How about a trivial bit of FUN? ;)

Sounds like an interesting game, Kinky, you salacious slit, you. One of my favorite figures from the history of sex is the legendary Cleopatra, Queen of the Nile. Supposedly, she was such a prodigious fellatrix of the penises of Roman noblemen that the Romans nicknamed her the "myriad-mouthed." There's also a story about her letting mere commoners have a night of pleasure with her, during which she would do whatever the guy wanted. The catch was, at sun-up the next morning-- off with his head! Boy, I don't know if any pussy is that good!
:D

There's also dispute about her looks, with some saying she was fabulously beautiful, others saying she was at best just average looking-- but who's gonna tell a queen with absolute power she's ugly? Anyway, my question is, what's fact and what's fiction about Cleopatra? Know any good Cleo stories I haven't covered? Or make up your own hot fiction about her.
:p

Well, that's a GREAT historical SEX trivia question to asp, REDWAVE! *carefully refraining from tinting him*

Can anyone help me out with the seven taboo words that got avante-garde commedian Lenny Bruce dragged off stage and jailed around the middle of the last century? Also, is there any truth to the rumor that sadistic police threw him into the same cell with a pair of biker dykes and cheered while they raped Lenny's arse with dildos improvised from borrowed billy clubs?

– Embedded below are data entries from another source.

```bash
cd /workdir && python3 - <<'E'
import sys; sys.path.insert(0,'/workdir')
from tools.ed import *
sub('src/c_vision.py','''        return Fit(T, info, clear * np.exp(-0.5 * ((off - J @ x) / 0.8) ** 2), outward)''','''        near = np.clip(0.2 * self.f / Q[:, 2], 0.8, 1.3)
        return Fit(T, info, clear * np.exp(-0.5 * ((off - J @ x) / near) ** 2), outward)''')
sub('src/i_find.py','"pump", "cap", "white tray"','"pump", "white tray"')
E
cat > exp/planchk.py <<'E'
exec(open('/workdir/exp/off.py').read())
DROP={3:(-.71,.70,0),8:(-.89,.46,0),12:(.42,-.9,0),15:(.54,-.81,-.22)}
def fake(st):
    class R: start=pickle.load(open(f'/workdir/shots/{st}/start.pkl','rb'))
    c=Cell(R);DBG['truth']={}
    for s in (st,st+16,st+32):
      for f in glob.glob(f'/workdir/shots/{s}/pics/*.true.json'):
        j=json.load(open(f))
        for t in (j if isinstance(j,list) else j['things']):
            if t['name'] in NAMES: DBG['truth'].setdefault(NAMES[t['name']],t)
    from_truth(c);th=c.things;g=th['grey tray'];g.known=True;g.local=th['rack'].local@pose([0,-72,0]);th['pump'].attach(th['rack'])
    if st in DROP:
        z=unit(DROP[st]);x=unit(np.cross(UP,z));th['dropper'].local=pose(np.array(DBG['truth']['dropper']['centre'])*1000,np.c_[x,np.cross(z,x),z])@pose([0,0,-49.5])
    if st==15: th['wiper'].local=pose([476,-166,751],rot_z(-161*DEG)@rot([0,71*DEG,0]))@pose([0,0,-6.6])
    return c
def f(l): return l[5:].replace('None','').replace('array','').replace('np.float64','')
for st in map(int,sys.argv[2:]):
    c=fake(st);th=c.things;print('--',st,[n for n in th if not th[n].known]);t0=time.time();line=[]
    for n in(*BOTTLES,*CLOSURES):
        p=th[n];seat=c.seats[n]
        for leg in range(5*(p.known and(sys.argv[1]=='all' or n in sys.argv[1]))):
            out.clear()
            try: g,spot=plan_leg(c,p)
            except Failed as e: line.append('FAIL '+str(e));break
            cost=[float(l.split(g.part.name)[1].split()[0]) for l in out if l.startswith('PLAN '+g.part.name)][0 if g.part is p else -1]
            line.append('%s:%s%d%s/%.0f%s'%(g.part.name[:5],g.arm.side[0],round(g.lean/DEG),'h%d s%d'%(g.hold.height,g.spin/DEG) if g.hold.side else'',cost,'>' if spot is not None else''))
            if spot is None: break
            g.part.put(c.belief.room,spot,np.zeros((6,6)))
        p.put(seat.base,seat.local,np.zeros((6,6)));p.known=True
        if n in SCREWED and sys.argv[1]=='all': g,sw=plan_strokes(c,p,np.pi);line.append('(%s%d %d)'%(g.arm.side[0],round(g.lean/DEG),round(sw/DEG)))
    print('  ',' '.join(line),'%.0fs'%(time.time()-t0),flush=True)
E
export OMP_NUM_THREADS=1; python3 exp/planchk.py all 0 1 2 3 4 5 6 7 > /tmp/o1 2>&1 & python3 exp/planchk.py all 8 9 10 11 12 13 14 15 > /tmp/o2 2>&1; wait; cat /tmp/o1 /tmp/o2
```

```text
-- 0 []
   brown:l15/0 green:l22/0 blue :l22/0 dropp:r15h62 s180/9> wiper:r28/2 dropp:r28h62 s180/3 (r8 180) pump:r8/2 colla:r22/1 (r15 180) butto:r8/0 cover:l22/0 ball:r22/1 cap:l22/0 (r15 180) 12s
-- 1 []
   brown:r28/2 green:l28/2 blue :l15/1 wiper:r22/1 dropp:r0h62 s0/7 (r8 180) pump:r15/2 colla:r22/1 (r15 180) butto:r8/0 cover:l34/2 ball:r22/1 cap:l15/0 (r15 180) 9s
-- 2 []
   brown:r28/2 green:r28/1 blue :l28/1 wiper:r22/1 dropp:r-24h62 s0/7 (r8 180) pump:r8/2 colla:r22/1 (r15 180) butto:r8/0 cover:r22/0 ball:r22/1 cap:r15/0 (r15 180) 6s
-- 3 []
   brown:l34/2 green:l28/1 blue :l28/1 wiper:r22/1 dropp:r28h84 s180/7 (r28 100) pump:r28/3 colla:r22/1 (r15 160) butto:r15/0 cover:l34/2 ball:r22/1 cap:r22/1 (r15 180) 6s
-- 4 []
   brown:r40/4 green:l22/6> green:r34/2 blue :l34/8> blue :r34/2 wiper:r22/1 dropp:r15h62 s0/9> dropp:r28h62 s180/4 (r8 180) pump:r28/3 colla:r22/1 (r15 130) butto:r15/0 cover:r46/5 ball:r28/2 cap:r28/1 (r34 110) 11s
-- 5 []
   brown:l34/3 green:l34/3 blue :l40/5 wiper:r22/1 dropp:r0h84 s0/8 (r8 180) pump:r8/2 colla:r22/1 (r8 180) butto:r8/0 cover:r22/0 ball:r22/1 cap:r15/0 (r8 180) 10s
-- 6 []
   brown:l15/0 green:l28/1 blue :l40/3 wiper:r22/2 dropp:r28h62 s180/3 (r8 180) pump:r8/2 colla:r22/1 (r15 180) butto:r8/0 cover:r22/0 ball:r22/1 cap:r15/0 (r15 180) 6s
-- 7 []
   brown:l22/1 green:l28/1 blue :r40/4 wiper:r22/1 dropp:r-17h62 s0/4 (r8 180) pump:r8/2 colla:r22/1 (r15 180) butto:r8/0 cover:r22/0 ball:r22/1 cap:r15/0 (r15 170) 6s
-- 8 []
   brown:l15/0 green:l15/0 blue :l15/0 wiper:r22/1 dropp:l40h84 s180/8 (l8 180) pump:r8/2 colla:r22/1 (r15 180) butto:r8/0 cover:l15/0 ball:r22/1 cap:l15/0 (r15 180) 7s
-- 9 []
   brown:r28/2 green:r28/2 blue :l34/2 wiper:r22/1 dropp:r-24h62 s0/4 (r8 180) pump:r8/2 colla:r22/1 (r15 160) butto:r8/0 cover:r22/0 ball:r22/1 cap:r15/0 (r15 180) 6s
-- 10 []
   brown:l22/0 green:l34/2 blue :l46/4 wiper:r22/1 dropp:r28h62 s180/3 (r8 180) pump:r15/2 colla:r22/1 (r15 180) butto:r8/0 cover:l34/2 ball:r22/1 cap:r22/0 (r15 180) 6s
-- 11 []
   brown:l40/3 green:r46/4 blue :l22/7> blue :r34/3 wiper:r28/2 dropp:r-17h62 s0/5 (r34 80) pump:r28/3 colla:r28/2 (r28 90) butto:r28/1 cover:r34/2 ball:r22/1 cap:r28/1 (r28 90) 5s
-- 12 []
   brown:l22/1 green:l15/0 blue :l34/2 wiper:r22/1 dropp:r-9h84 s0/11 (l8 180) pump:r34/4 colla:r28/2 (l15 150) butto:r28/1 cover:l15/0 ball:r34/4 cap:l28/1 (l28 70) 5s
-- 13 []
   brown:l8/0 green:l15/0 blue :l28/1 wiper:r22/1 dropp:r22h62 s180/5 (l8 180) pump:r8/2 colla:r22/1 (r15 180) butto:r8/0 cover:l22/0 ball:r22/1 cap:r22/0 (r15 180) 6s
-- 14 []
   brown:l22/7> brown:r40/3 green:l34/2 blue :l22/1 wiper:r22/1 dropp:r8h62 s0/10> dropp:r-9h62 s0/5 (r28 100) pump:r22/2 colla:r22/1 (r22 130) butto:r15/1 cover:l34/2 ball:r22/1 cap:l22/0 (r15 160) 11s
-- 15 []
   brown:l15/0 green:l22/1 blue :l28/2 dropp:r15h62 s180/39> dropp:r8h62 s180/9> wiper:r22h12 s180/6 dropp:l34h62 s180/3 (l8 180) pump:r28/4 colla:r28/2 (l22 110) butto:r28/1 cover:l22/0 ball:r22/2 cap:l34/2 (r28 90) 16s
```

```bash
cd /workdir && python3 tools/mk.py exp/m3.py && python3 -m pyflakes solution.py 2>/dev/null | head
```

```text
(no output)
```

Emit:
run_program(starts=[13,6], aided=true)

The first few verboten words are easy to guess, probably: fXXk, SXXt, PXXs, CXXt[i/]; BUTT, then other obvious candidates like: cock, come, bitch, and mother are all used daily down home on the farm and as American as apple pie, so what were those other three little buggers?

Have FUN!

Lucky & Pixie

P.s. Whoever started that naughty rumor about us being Radioactive REDWAVE & Kin Ky?
 
_ A pair of doxies for you, RED & CRAZIES. Read 'em & eep. Hee, Hee, She!



Fuck, Shit, Piss, Cunt, Fart, Art, & Yayati. :cool:

There's ABSOLUTELY no doubt about those seven NASTY words, BUTT you're burping up the wrong bunghole about Cleopatties. SHE was a real class act and never did anything less naughty than an angel. ;)

 
_ Thanks for your VERY fine answer, you NASTY lil THANG!

It's WONDERFUL to see such an elegant answer to my first question. And what a PUT DOWN on REDWAVE! I guess your pussy must have got his tongue? :p

Isn't it also somewhat surprising that none of the regular board members bothered to point out that as Yayati was born a mere two years ago, Lenny was dead before that unfortunate non-event and thus cunt have known his name? Or then again, maybe not. Most regular chatters are almost as brain dead as he is, so a true test of wit is well beyond their grasp. :eek:

Perhaps another question on sexual trivia is in order now? Try this on for size, and if it fits, FUCK around with it: ;) When and how was the condom first invented, and what kind of testing was it required to undergo to win the good housekeeping seal of approval? :cool: :eek:
 
Your answer SUCKS! And so do you! And everybody esle, too!

NASTY_lil_THANG said:


Fuck, Shit, Piss, Cunt, Fart, Art, & Yayati. :cool:
Maybe there' is ABSOLUTELY no doubt about the first six NASTY words. :confused: I mean how would I know? :( Duh! :p I never learned that many BIG HARD words. BUTT KichigaiFufu's TOTALLY FUCKED in the arse about me being merely two years old. HA! :D I'm almost two and a half. :) So there, you poo poo ka ka heinies!!! :p :mad: :p

 
Can anyone help me out with the seven taboo words that got avante-garde commedian Lenny Bruce dragged off stage and jailed around the middle of the last century? Also, is there any truth to the rumor that sadistic police threw him into the same cell with a pair of biker dykes and cheered while they raped Lenny's arse with dildos improvised from borrowed billy clubs?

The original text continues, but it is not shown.